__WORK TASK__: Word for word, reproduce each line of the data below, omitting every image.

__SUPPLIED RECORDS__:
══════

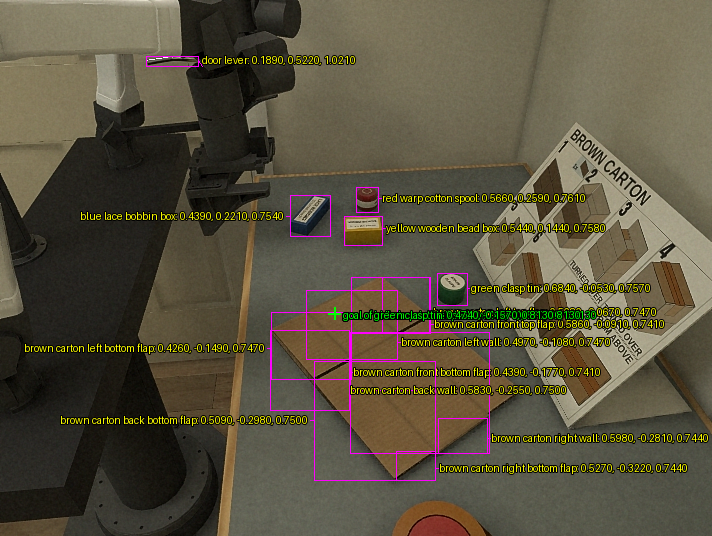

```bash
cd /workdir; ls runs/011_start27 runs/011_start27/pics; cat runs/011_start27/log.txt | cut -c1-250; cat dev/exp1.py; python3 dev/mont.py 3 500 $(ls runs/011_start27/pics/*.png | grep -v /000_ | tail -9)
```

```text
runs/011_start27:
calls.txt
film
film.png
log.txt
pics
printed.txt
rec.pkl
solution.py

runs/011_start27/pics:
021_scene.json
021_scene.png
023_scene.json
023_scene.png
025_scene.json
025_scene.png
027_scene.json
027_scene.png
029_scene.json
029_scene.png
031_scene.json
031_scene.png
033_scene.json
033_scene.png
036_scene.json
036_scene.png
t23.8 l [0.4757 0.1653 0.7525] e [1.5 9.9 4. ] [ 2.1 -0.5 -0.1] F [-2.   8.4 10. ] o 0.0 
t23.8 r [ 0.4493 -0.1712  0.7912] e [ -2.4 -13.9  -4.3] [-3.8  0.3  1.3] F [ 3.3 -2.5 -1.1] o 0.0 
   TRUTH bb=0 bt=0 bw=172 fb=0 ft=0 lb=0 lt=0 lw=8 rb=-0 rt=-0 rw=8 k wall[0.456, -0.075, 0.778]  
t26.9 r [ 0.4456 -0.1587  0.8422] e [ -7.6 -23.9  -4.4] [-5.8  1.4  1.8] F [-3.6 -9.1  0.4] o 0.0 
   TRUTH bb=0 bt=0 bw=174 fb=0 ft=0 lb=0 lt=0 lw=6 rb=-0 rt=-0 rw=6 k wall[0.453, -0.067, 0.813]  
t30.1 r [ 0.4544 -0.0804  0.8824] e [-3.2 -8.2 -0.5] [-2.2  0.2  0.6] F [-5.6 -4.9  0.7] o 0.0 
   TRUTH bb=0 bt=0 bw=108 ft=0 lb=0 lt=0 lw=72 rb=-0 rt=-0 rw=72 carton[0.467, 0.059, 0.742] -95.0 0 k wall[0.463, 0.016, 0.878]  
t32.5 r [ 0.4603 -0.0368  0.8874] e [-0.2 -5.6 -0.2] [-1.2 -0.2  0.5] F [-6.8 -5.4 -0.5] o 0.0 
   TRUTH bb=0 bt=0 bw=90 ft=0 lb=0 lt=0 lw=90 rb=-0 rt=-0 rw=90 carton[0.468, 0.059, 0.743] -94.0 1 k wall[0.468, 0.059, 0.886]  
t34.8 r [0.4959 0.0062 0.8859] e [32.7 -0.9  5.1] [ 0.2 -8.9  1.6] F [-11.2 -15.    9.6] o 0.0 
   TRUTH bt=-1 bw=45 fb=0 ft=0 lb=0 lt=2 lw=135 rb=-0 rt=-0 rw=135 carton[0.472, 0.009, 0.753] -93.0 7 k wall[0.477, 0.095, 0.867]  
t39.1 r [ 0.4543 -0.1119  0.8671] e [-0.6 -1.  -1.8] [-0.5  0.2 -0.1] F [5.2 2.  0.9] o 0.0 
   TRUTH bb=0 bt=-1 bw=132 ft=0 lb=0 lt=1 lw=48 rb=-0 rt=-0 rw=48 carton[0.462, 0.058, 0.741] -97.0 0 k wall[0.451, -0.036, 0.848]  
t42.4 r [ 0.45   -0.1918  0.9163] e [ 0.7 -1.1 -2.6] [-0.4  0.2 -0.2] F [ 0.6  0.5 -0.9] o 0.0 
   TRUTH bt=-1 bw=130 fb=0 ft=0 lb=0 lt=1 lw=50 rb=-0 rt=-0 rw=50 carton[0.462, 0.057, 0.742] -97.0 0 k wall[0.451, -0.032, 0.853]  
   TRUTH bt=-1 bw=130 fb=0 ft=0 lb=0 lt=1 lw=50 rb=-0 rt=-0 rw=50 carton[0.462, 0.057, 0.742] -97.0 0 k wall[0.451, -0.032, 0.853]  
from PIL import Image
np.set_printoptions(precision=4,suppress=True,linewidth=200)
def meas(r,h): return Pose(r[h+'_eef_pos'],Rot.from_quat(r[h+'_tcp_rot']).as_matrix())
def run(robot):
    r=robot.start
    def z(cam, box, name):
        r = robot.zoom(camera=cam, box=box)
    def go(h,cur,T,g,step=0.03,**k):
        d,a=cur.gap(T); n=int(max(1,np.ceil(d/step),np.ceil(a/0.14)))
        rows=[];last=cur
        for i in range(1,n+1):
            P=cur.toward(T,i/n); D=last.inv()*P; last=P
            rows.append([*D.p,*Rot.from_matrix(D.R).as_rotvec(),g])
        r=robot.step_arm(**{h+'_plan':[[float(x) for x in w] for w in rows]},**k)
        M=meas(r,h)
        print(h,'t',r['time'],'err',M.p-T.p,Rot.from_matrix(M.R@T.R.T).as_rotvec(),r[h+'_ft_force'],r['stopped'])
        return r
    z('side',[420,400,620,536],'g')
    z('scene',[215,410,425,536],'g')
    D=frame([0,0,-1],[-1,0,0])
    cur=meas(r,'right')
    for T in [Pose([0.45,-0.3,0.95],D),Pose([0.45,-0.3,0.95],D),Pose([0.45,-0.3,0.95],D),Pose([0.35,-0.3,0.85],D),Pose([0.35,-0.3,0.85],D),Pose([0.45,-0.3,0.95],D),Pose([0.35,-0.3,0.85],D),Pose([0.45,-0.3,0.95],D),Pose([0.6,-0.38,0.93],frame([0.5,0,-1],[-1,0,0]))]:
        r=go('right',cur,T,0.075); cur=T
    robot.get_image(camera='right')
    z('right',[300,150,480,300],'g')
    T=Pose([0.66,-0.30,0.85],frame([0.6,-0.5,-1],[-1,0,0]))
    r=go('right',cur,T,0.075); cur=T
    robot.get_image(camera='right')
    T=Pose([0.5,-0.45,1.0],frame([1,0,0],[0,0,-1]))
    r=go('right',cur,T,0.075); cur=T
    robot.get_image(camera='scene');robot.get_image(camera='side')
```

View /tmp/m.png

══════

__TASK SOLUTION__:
```bash
cd /workdir; ls runs/011_start27 runs/011_start27/pics; cat runs/011_start27/log.txt | cut -c1-250; cat dev/exp1.py; python3 dev/mont.py 3 500 $(ls runs/011_start27/pics/*.png | grep -v /000_ | tail -9)
```

```text
runs/011_start27:
calls.txt
film
film.png
log.txt
pics
printed.txt
rec.pkl
solution.py

runs/011_start27/pics:
021_scene.json
021_scene.png
023_scene.json
023_scene.png
025_scene.json
025_scene.png
027_scene.json
027_scene.png
029_scene.json
029_scene.png
031_scene.json
031_scene.png
033_scene.json
033_scene.png
036_scene.json
036_scene.png
t23.8 l [0.4757 0.1653 0.7525] e [1.5 9.9 4. ] [ 2.1 -0.5 -0.1] F [-2.   8.4 10. ] o 0.0 
t23.8 r [ 0.4493 -0.1712  0.7912] e [ -2.4 -13.9  -4.3] [-3.8  0.3  1.3] F [ 3.3 -2.5 -1.1] o 0.0 
   TRUTH bb=0 bt=0 bw=172 fb=0 ft=0 lb=0 lt=0 lw=8 rb=-0 rt=-0 rw=8 k wall[0.456, -0.075, 0.778]  
t26.9 r [ 0.4456 -0.1587  0.8422] e [ -7.6 -23.9  -4.4] [-5.8  1.4  1.8] F [-3.6 -9.1  0.4] o 0.0 
   TRUTH bb=0 bt=0 bw=174 fb=0 ft=0 lb=0 lt=0 lw=6 rb=-0 rt=-0 rw=6 k wall[0.453, -0.067, 0.813]  
t30.1 r [ 0.4544 -0.0804  0.8824] e [-3.2 -8.2 -0.5] [-2.2  0.2  0.6] F [-5.6 -4.9  0.7] o 0.0 
   TRUTH bb=0 bt=0 bw=108 ft=0 lb=0 lt=0 lw=72 rb=-0 rt=-0 rw=72 carton[0.467, 0.059, 0.742] -95.0 0 k wall[0.463, 0.016, 0.878]  
t32.5 r [ 0.4603 -0.0368  0.8874] e [-0.2 -5.6 -0.2] [-1.2 -0.2  0.5] F [-6.8 -5.4 -0.5] o 0.0 
   TRUTH bb=0 bt=0 bw=90 ft=0 lb=0 lt=0 lw=90 rb=-0 rt=-0 rw=90 carton[0.468, 0.059, 0.743] -94.0 1 k wall[0.468, 0.059, 0.886]  
t34.8 r [0.4959 0.0062 0.8859] e [32.7 -0.9  5.1] [ 0.2 -8.9  1.6] F [-11.2 -15.    9.6] o 0.0 
   TRUTH bt=-1 bw=45 fb=0 ft=0 lb=0 lt=2 lw=135 rb=-0 rt=-0 rw=135 carton[0.472, 0.009, 0.753] -93.0 7 k wall[0.477, 0.095, 0.867]  
t39.1 r [ 0.4543 -0.1119  0.8671] e [-0.6 -1.  -1.8] [-0.5  0.2 -0.1] F [5.2 2.  0.9] o 0.0 
   TRUTH bb=0 bt=-1 bw=132 ft=0 lb=0 lt=1 lw=48 rb=-0 rt=-0 rw=48 carton[0.462, 0.058, 0.741] -97.0 0 k wall[0.451, -0.036, 0.848]  
t42.4 r [ 0.45   -0.1918  0.9163] e [ 0.7 -1.1 -2.6] [-0.4  0.2 -0.2] F [ 0.6  0.5 -0.9] o 0.0 
   TRUTH bt=-1 bw=130 fb=0 ft=0 lb=0 lt=1 lw=50 rb=-0 rt=-0 rw=50 carton[0.462, 0.057, 0.742] -97.0 0 k wall[0.451, -0.032, 0.853]  
   TRUTH bt=-1 bw=130 fb=0 ft=0 lb=0 lt=1 lw=50 rb=-0 rt=-0 rw=50 carton[0.462, 0.057, 0.742] -97.0 0 k wall[0.451, -0.032, 0.853]  
from PIL import Image
np.set_printoptions(precision=4,suppress=True,linewidth=200)
def meas(r,h): return Pose(r[h+'_eef_pos'],Rot.from_quat(r[h+'_tcp_rot']).as_matrix())
def run(robot):
    r=robot.start
    def z(cam, box, name):
        r = robot.zoom(camera=cam, box=box)
    def go(h,cur,T,g,step=0.03,**k):
        d,a=cur.gap(T); n=int(max(1,np.ceil(d/step),np.ceil(a/0.14)))
        rows=[];last=cur
        for i in range(1,n+1):
            P=cur.toward(T,i/n); D=last.inv()*P; last=P
            rows.append([*D.p,*Rot.from_matrix(D.R).as_rotvec(),g])
        r=robot.step_arm(**{h+'_plan':[[float(x) for x in w] for w in rows]},**k)
        M=meas(r,h)
        print(h,'t',r['time'],'err',M.p-T.p,Rot.from_matrix(M.R@T.R.T).as_rotvec(),r[h+'_ft_force'],r['stopped'])
        return r
    z('side',[420,400,620,536],'g')
    z('scene',[215,410,425,536],'g')
    D=frame([0,0,-1],[-1,0,0])
    cur=meas(r,'right')
    for T in [Pose([0.45,-0.3,0.95],D),Pose([0.45,-0.3,0.95],D),Pose([0.45,-0.3,0.95],D),Pose([0.35,-0.3,0.85],D),Pose([0.35,-0.3,0.85],D),Pose([0.45,-0.3,0.95],D),Pose([0.35,-0.3,0.85],D),Pose([0.45,-0.3,0.95],D),Pose([0.6,-0.38,0.93],frame([0.5,0,-1],[-1,0,0]))]:
        r=go('right',cur,T,0.075); cur=T
    robot.get_image(camera='right')
    z('right',[300,150,480,300],'g')
    T=Pose([0.66,-0.30,0.85],frame([0.6,-0.5,-1],[-1,0,0]))
    r=go('right',cur,T,0.075); cur=T
    robot.get_image(camera='right')
    T=Pose([0.5,-0.45,1.0],frame([1,0,0],[0,0,-1]))
    r=go('right',cur,T,0.075); cur=T
    robot.get_image(camera='scene');robot.get_image(camera='side')
```

View /tmp/m.png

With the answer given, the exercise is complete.